In 1935, Abbott fell in love with the art critic Elizabeth McCausland. She moved into McCausland’s Greenwich Village flat. They remained a couple for 30+ years, until McCausland’s passing in 1965.
In the early 1960s, the two women traveled US Highway 1 from Florida to Maine. Abbott shot pictures of small town and automobile related architecture. This project resulted in more than 2,500 photographs. The project brought an important record of a way of life now mostly erased. McCausland contributed the captions for the books: Changing New York (1939) and Greenwich Village Today And Yesterday (1949).
Not only was Abbott a world-class, distinctive photographer, but was also an inventor and innovator.

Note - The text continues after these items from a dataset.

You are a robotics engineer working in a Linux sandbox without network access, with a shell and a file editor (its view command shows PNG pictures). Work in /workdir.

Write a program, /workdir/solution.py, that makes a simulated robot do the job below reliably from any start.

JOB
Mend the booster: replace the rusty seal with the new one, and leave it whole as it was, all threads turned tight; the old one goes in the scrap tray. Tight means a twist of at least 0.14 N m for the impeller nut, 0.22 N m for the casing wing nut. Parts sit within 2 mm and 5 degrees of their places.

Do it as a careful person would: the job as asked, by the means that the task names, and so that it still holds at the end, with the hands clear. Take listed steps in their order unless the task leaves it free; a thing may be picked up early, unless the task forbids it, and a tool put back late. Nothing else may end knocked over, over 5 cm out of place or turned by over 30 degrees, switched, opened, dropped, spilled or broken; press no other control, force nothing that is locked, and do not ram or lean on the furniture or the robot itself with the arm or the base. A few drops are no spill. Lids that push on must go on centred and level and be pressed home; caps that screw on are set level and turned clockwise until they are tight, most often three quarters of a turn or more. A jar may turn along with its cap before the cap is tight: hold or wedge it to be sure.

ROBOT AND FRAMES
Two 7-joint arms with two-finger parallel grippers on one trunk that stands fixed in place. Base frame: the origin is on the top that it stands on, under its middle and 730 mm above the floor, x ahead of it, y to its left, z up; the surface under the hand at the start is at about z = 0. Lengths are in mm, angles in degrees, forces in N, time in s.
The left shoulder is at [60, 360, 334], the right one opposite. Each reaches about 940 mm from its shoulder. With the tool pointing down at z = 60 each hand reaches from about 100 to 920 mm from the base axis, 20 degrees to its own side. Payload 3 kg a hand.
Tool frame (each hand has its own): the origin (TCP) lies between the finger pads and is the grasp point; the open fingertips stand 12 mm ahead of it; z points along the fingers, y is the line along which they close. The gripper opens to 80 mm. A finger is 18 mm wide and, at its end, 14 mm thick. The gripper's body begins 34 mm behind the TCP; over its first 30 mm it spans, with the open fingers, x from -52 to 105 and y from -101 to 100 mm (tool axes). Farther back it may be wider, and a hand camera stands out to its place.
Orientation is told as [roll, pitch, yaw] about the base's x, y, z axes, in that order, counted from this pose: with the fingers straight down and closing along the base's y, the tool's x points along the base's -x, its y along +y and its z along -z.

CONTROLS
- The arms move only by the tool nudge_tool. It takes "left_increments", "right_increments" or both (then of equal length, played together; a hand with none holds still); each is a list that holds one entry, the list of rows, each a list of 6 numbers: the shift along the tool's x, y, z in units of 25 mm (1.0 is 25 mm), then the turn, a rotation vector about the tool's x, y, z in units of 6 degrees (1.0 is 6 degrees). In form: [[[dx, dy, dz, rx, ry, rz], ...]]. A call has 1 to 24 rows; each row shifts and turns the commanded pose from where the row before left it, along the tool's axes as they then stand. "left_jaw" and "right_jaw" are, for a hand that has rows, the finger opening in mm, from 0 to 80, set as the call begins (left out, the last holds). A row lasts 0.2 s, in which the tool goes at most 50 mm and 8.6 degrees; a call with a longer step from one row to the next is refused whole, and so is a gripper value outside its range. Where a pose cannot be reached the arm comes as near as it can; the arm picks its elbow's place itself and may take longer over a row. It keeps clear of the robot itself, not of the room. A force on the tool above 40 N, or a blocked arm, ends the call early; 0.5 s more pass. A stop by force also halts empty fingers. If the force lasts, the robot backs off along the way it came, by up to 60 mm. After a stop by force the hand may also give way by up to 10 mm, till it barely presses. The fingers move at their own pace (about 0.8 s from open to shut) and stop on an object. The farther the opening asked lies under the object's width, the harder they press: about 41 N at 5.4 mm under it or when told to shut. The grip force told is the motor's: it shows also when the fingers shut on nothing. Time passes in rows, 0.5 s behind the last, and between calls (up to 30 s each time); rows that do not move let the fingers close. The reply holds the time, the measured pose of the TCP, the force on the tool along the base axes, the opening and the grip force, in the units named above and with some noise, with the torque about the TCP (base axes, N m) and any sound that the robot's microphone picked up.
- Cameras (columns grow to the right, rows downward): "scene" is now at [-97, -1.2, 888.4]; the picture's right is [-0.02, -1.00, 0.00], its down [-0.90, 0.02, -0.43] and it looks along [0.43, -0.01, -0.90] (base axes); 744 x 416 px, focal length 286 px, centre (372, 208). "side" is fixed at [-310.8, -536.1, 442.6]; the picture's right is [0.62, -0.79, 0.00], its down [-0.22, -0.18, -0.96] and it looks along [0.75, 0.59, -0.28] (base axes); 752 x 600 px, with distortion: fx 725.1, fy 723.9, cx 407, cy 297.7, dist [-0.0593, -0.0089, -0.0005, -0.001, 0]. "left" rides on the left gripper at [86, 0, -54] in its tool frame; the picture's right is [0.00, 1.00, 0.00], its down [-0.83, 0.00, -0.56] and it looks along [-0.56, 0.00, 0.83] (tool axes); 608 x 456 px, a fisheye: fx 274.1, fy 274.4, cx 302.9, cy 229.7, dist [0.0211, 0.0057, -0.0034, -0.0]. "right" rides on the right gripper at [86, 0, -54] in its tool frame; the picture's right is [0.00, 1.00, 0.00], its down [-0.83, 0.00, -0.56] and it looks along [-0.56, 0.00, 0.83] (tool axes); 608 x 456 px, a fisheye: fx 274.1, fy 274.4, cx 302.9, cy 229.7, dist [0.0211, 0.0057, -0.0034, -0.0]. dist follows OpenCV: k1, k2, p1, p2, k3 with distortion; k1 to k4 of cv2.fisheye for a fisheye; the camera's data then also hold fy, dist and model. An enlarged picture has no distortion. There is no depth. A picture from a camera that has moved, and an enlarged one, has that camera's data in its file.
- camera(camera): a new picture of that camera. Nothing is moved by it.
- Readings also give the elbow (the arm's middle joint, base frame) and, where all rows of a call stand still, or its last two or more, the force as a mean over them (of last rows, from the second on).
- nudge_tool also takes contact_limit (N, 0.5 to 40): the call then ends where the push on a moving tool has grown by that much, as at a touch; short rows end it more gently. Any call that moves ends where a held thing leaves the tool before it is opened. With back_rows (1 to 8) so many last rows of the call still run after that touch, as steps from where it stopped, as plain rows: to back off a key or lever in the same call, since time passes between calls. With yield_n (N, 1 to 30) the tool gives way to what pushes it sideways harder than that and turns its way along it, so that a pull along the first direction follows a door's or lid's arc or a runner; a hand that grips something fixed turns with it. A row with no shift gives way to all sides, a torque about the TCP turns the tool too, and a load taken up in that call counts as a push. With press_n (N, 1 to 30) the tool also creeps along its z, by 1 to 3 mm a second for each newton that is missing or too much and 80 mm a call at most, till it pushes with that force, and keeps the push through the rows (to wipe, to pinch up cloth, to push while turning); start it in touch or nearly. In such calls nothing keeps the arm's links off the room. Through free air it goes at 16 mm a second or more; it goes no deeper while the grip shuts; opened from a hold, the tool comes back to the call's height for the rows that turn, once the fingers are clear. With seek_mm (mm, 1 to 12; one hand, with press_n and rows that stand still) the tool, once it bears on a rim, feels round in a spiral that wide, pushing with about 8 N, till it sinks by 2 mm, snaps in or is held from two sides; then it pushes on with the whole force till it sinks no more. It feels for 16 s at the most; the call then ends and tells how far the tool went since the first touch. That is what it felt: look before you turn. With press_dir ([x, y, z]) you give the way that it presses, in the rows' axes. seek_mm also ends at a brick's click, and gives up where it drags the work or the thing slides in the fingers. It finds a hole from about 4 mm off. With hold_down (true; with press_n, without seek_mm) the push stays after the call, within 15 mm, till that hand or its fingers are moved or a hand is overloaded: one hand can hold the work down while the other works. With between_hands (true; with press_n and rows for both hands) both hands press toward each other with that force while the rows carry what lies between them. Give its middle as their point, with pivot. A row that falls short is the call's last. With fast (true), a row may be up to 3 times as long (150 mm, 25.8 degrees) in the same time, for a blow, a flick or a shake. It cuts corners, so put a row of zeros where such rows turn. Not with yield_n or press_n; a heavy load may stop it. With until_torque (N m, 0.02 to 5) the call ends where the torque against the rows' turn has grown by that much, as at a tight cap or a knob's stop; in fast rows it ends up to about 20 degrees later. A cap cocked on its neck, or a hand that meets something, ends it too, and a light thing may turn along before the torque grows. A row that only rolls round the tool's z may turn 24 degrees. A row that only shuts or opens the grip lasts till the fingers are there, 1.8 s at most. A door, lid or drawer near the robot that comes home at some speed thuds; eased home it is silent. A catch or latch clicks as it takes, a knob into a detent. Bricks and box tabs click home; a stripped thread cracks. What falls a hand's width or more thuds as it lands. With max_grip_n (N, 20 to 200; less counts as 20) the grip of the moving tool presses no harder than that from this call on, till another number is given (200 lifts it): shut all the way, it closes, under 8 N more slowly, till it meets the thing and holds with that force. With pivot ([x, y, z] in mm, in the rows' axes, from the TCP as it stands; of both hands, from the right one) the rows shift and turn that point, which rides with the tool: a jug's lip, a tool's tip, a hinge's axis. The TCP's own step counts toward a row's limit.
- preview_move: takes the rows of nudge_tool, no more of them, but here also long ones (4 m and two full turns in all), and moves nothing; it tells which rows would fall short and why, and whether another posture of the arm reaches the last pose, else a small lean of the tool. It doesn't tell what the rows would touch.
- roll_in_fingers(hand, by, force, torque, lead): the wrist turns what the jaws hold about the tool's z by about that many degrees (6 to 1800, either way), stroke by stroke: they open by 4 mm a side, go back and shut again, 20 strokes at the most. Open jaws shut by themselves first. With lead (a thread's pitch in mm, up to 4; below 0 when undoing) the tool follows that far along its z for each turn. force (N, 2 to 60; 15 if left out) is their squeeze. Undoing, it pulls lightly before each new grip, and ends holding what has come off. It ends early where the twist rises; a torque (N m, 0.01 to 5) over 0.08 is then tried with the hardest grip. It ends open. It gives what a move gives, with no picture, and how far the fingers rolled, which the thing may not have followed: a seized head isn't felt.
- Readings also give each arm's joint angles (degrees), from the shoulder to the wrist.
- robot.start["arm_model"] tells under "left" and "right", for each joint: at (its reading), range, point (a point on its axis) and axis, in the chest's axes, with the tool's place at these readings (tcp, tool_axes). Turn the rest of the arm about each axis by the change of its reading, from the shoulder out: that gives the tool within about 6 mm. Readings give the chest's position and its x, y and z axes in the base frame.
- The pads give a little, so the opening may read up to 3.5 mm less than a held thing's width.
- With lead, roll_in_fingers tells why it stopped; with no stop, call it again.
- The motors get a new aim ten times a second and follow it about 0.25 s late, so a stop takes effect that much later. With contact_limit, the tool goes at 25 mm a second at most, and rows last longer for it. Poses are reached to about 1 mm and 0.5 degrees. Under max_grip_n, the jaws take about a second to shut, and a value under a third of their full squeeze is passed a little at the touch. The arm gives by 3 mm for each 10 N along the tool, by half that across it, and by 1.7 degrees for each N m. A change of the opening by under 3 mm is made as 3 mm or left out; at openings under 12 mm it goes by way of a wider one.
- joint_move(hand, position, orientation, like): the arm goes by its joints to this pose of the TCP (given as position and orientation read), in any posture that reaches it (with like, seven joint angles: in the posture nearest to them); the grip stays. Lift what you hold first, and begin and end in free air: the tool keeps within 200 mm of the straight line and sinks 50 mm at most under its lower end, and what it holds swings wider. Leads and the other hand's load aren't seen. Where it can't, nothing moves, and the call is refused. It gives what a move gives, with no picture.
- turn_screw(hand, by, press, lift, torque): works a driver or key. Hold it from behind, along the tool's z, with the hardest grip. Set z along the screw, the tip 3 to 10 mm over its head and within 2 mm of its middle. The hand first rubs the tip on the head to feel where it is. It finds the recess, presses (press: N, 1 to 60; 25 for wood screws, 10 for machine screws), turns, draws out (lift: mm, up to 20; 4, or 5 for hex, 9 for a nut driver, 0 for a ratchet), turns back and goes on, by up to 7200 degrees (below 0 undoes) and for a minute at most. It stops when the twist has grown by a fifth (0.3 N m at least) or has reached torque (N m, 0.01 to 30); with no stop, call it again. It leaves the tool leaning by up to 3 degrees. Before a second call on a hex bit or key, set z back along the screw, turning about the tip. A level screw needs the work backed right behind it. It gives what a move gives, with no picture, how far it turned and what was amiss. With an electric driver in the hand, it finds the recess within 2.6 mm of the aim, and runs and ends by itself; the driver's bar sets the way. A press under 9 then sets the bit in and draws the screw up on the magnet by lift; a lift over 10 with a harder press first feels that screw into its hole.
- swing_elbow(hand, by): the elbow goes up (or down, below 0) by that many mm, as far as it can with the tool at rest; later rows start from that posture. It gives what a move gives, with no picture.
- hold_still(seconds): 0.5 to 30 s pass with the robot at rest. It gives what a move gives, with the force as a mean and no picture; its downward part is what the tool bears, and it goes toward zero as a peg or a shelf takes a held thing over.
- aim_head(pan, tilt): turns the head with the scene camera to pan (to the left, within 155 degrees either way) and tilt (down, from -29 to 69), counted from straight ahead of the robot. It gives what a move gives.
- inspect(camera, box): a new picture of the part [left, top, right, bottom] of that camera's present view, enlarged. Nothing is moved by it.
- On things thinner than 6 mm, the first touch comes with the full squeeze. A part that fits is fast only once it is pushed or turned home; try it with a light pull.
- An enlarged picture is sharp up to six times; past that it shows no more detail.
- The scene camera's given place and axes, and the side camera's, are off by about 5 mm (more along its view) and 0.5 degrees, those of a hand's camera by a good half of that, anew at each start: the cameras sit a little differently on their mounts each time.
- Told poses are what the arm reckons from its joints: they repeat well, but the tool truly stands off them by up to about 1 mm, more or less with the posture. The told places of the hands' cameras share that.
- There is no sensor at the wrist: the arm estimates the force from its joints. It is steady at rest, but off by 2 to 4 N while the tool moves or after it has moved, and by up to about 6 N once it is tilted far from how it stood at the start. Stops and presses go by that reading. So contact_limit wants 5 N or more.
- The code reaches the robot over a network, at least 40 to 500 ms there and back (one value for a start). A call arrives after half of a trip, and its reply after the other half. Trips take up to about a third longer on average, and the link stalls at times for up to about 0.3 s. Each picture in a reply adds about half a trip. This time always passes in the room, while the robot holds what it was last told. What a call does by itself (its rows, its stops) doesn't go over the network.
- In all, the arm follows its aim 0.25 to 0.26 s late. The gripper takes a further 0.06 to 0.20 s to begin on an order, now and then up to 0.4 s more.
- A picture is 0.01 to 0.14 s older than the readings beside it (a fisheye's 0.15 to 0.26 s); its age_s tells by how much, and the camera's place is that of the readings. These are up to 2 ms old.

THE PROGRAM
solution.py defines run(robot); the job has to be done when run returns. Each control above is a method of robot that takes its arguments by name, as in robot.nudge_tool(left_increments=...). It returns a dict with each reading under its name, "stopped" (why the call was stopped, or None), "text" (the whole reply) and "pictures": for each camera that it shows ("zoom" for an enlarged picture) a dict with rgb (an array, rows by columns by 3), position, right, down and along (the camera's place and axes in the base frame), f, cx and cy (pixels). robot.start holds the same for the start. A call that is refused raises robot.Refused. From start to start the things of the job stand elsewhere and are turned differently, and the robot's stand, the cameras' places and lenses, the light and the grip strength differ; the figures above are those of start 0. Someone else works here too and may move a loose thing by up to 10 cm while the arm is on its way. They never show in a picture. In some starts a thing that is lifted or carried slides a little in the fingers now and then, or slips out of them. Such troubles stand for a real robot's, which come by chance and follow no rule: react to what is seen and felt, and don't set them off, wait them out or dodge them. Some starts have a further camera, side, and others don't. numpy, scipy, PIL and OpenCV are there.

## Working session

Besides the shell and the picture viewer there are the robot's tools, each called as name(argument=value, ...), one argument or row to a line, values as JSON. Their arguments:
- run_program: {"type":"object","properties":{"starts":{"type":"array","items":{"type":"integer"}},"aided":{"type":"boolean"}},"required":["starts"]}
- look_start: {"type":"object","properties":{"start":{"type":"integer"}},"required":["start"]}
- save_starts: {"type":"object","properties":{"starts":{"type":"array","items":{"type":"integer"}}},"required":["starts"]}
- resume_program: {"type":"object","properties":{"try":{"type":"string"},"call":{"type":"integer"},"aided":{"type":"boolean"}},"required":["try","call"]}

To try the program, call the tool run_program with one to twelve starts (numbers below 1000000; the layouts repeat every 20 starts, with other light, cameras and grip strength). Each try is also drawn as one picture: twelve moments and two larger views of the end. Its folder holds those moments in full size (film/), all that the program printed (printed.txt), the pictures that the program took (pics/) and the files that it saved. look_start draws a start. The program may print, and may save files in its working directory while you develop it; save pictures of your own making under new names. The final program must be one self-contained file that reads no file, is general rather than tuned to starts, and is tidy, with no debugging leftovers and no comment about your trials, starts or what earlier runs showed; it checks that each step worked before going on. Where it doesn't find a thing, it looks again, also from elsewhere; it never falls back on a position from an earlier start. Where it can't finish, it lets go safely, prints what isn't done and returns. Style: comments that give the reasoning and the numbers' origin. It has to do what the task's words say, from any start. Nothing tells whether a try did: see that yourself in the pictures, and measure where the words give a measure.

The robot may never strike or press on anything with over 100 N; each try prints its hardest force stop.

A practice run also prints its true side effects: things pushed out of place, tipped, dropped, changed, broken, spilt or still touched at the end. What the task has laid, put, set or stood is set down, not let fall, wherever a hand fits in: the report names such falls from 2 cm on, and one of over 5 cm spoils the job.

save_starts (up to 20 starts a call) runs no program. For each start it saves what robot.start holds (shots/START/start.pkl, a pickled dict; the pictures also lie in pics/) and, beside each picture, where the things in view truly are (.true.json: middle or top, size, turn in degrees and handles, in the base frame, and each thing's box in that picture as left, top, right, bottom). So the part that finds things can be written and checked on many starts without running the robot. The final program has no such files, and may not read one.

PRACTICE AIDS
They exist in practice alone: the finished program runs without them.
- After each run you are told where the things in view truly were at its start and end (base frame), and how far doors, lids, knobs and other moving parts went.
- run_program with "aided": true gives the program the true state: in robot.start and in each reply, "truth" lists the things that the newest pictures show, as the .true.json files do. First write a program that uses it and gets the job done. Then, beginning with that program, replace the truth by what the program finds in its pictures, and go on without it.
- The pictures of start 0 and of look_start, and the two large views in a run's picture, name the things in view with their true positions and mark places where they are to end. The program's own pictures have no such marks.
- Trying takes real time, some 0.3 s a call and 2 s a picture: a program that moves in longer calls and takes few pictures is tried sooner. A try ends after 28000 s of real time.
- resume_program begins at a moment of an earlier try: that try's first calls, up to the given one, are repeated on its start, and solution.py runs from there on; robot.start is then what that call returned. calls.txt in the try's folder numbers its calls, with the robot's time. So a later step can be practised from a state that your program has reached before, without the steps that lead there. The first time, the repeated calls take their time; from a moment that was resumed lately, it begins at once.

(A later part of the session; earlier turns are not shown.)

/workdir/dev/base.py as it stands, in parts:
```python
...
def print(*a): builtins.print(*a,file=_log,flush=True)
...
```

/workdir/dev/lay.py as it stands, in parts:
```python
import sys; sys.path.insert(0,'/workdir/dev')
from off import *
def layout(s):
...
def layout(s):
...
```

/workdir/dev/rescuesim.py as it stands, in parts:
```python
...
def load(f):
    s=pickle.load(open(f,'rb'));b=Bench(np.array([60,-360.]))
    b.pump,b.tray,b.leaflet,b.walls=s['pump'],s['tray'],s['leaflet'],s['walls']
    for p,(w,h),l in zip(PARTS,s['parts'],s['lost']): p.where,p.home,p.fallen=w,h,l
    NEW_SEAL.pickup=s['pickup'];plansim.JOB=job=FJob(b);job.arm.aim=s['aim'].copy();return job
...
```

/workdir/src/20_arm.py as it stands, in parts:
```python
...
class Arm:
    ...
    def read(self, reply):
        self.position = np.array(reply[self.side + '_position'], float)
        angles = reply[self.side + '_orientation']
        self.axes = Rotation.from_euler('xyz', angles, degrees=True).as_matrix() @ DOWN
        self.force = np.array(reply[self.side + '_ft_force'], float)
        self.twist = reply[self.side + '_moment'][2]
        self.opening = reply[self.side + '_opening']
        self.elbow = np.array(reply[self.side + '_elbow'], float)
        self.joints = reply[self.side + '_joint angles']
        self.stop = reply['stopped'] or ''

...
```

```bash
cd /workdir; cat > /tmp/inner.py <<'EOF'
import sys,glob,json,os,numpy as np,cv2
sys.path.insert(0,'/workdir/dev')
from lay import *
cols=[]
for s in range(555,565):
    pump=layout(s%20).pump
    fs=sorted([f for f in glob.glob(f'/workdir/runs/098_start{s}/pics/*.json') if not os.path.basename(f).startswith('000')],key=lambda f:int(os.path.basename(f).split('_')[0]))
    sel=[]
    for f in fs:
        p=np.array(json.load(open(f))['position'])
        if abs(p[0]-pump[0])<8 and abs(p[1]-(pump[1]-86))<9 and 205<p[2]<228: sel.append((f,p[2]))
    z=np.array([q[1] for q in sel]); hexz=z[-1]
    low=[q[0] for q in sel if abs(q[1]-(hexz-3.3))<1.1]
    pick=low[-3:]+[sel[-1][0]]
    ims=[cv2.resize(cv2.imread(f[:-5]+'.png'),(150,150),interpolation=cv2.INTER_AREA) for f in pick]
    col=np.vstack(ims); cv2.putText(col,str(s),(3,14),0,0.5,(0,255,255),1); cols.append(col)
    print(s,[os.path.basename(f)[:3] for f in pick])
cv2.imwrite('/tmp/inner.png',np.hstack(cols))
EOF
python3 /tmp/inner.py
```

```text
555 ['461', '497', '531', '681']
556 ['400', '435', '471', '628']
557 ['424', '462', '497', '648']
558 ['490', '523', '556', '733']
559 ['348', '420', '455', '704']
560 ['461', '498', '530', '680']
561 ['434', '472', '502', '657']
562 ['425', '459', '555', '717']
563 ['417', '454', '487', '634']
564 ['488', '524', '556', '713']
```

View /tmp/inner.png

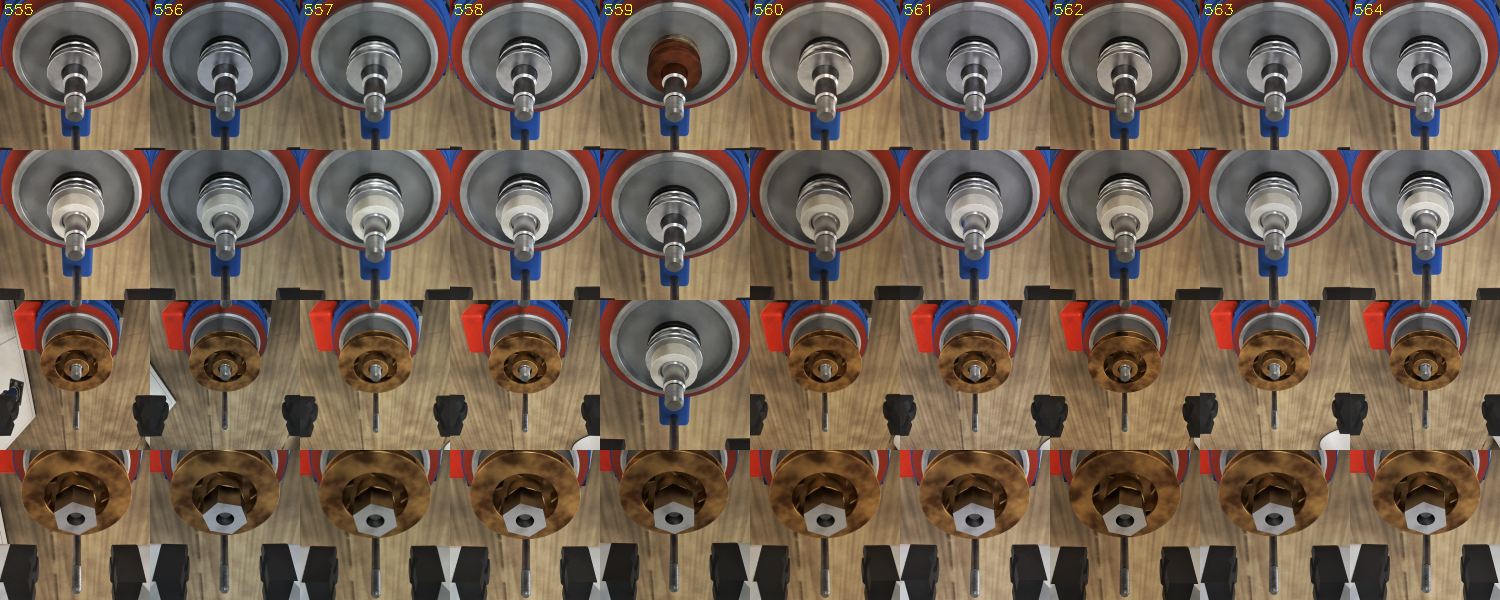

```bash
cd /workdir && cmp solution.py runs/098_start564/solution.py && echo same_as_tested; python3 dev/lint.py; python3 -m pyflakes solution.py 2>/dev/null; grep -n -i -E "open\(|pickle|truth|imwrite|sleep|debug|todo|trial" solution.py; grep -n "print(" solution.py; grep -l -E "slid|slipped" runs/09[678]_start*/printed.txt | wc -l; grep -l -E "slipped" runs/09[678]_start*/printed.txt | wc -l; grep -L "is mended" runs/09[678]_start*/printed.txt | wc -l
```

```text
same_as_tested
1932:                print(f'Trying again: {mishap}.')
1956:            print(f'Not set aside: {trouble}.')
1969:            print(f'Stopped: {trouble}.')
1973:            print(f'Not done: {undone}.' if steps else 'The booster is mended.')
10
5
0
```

She developed the “distortion easel”, which created unusual effects on images developed in a darkroom, and she came up with the telescopic lighting pole, known today by photographers as an “autopole,” to which lights can be attached at any level. Both devices are still widely used today.
Shortly after McCausland left this world, Abbott underwent lung surgery. She was told by her doctors that she had to leave NYC because of the air pollution. She purchased a rundown house in rural Maine and she lived there until she made her exit from this incarnation in 1991.
Abbott had continued to produce photographs after the move to Maine. Her last book, A Portrait Of Maine, published in 1968, was a bestseller. Her books continue to be published.
Abbott’s photography was straight, even if she wasn’t. I admire her unadorned, unmanipulated style. Always with a camera, she always put her art before her personal life. She never acknowledged her relationship with McCausland in interviews or in her own writing. She left an important history of a fascinating era, done in her a distinctive American style. Abbott seems to me to have been a real feminist hero also, stating:
“The world doesn’t like independent women, why, I don’t know, but I don’t care.”
Abbott had a long life filled with creative endeavors of the highest achievements, making a living from her work. She remained true to her art. Her philosophy was simple, like her pictures:
“Photography can never grow up if it imitates some other medium. It has to walk alone; it has to be itself.”
Like her photography, she often walked alone, but at the end of that walk, her life was a triumph.